Por Felipe Cezar Cabral
Coordenador Médico de Saúde Digital do Hospital Moinhos de Vento
A pandemia fez as pessoas repensarem relações, hábitos e o cuidado com a saúde. Passamos a escolher a quais situações vamos nos expor. Reuniões de trabalho, aulas, confraternizações e até consultas médicas agora são realizadas em ambiente virtual. Com medo da covid-19, pacientes evadiram dos hospitais e clínicas. E médicos e profissionais da assistência precisaram adotar como rotina a comunicação e a análise digital, comuns em outros setores há décadas.
Com a regulamentação da telemedicina no Brasil, os pacientes ficaram mais confortáveis com a possibilidade de receber o diagnóstico e o tratamento em casa. No último ano, o Hospital Moinhos de Vento realizou 50 mil teleatendimentos, o equivalente a 30% de todas as consultas de 2019. As visitas remotas envolveram de oncologistas, pneumologistas e infectologistas até psiquiatras e psicólogos. Ambulatórios digitais de cardiologia e de nutrição foram criados com foco no cuidado de pacientes crônicos e na prevenção de doenças.

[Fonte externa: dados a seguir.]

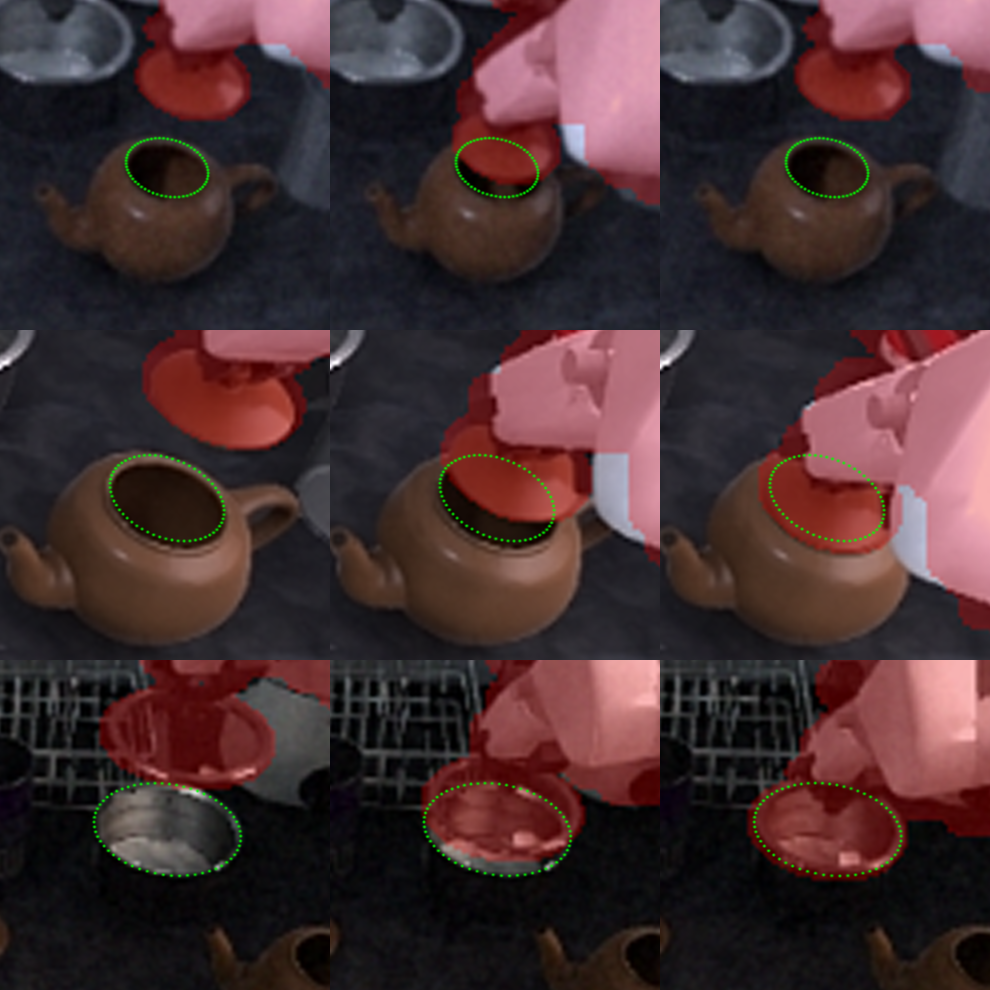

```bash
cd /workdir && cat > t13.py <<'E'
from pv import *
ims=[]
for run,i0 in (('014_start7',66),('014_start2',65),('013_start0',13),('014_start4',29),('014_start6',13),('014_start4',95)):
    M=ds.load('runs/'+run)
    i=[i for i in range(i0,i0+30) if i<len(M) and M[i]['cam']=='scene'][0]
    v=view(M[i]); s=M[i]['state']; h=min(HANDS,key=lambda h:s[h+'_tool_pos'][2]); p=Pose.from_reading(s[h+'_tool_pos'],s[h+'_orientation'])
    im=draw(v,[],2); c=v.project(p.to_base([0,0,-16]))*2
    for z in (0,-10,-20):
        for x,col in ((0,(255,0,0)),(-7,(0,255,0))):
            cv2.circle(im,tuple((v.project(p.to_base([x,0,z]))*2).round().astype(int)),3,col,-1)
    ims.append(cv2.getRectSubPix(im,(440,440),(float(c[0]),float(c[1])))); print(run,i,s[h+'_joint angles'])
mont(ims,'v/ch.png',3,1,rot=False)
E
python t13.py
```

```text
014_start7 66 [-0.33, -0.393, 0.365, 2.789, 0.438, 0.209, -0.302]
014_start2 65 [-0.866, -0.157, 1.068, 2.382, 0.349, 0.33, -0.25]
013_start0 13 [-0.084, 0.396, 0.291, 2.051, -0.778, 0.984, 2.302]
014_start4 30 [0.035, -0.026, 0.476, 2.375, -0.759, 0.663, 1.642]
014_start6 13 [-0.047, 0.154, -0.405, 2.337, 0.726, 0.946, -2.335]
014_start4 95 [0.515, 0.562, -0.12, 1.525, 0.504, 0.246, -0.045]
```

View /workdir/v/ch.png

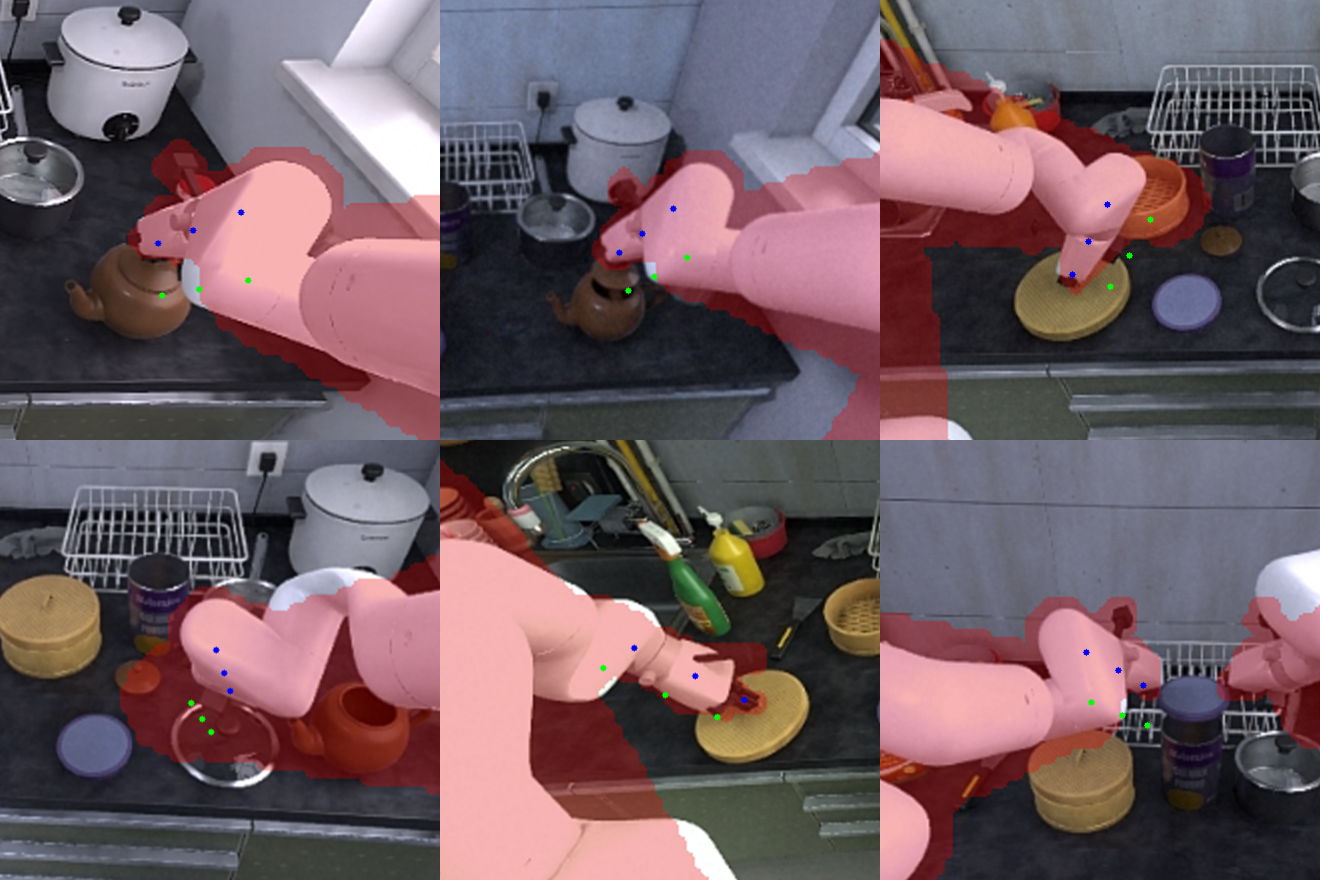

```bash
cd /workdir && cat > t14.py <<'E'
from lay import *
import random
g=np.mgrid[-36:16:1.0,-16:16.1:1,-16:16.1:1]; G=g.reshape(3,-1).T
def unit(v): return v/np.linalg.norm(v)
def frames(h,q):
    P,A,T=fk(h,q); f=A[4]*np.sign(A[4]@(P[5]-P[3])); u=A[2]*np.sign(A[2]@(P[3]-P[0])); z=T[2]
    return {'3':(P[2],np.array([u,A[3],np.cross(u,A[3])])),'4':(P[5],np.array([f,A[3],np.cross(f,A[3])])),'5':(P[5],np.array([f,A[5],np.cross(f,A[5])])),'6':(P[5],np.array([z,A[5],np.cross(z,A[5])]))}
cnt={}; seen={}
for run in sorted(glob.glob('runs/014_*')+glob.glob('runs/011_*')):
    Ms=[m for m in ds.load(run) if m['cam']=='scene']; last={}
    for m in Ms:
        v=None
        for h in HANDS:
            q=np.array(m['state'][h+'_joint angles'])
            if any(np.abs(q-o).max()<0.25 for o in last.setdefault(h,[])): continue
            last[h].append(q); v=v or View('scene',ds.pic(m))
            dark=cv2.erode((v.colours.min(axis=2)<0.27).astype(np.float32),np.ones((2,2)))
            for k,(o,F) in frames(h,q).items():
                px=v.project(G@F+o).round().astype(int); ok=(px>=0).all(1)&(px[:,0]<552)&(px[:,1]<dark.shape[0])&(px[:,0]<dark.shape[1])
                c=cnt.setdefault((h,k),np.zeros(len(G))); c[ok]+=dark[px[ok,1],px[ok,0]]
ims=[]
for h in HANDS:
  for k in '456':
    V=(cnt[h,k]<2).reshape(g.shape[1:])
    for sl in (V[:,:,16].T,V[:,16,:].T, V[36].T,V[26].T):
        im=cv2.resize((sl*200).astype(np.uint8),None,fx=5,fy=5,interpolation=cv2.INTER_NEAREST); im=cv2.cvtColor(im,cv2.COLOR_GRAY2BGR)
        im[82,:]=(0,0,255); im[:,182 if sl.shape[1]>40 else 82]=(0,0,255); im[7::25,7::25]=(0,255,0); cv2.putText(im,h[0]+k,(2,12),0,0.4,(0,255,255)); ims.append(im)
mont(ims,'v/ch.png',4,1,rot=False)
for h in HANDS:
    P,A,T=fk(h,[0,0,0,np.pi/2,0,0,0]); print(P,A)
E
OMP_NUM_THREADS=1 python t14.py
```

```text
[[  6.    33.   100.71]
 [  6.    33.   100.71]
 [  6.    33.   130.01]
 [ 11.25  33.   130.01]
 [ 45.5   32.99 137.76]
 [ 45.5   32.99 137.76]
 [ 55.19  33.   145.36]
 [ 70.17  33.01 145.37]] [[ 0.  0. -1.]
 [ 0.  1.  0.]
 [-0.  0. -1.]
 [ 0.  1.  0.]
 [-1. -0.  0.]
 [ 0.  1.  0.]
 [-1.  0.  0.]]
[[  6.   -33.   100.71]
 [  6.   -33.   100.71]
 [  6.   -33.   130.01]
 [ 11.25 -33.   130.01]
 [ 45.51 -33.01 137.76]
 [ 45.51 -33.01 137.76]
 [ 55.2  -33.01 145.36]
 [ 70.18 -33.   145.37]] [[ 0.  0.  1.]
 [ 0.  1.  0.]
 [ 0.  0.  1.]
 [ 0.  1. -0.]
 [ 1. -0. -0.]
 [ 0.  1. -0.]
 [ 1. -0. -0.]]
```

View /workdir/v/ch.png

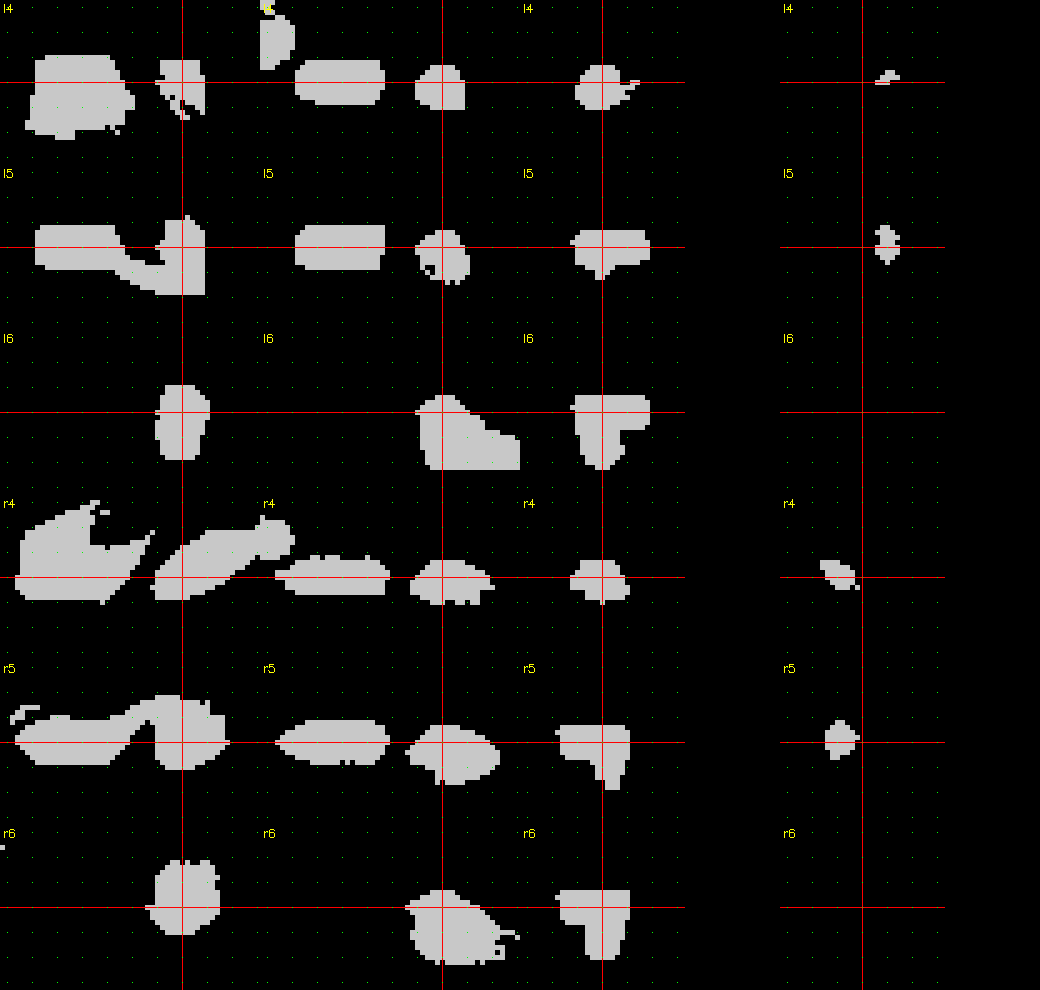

A jornada híbrida do indivíduo permite que profissionais da saúde monitorem hábitos como alimentação e atividades físicas, além de exames e consultas de rotina, garantindo uma atuação preventiva. Para entregar uma saúde de qualidade, hospitais e clínicas ampliam o acesso aos serviços médicos e assistenciais. Instituições que cuidam de doentes estão saindo dos seus espaços físicos para dentro das casas e para os ambientes de trabalho. Estão cada vez mais presentes até nos momentos de lazer e nas férias, com a missão de fazer com que as pessoas não virem pacientes. O foco é o indivíduo.
Nos EUA, pesquisa da revista Forbes revelou que 80% dos médicos consideram a telemedicina um formato melhor para acompanhar pacientes crônicos. Em Portugal, levantamento do Hospital da Luz apontou que adultos sem problemas de saúde consultam com seus médicos uma vez ao ano, enquanto os que têm doenças crônicas podem necessitar de até 12 visitas. Entre as vantagens do atendimento remoto estão a conveniência, a potencial redução de custos e uma maior aderência aos tratamentos.
No Brasil, onde 150 milhões de pessoas dependem do SUS, a tecnologia permite expandir especialidades a distância e monitorar pacientes crônicos. Também amplia o apoio à rede de atenção básica com a teleinterconsulta – ferramenta para a troca de informações e opiniões entre equipes de saúde. No Rio Grande do Sul, o projeto TeleOftalmo, uma parceria com o Ministério da Saúde, realizou 30 mil atendimentos, distribuiu 10 mil óculos e resolveu 70% dos problemas sem a necessidade de uma consulta presencial com o oftalmologista.
Por outro lado, a necessidade de dispositivos tecnológicos e de boa conexão escancarou as desigualdades sociais. É preciso priorizar investimentos em banda larga e equipamentos para ter a adesão de populações vulneráveis ao atendimento remoto. Além disso, profissionais, instituições e empresas devem estar adequados à Lei Geral de Proteção de Dados e atentos à segurança das informações no ambiente cibernético.
Em termos de qualidade assistencial, os médicos devem ser experientes, muito bem qualificados e seguir protocolos. A ausência de exame físico presencial e o uso da telepropedêutica requerem expertise elevada e são barreiras para os recém-formados, sem acompanhamento.
São desafios superáveis, mas que exigem soluções urgentes. A demanda por atendimento online está crescendo e deve continuar assim depois da pandemia. A estimativa do McKinsey Global Institute é de que as receitas da saúde digital passarão de US$ 350 bilhões em 2019 para US$ 600 bilhões em 2024. Startups, hospitais, seguradoras, farmácias e gigantes da tecnologia como Amazon, Apple e Google se desdobram para fornecer esses serviços e garantir uma fatia do mercado. Para além das cifras, há algo mais importante: a consolidação da tecnologia como aliada na construção de uma jornada digital no cuidado com a vida.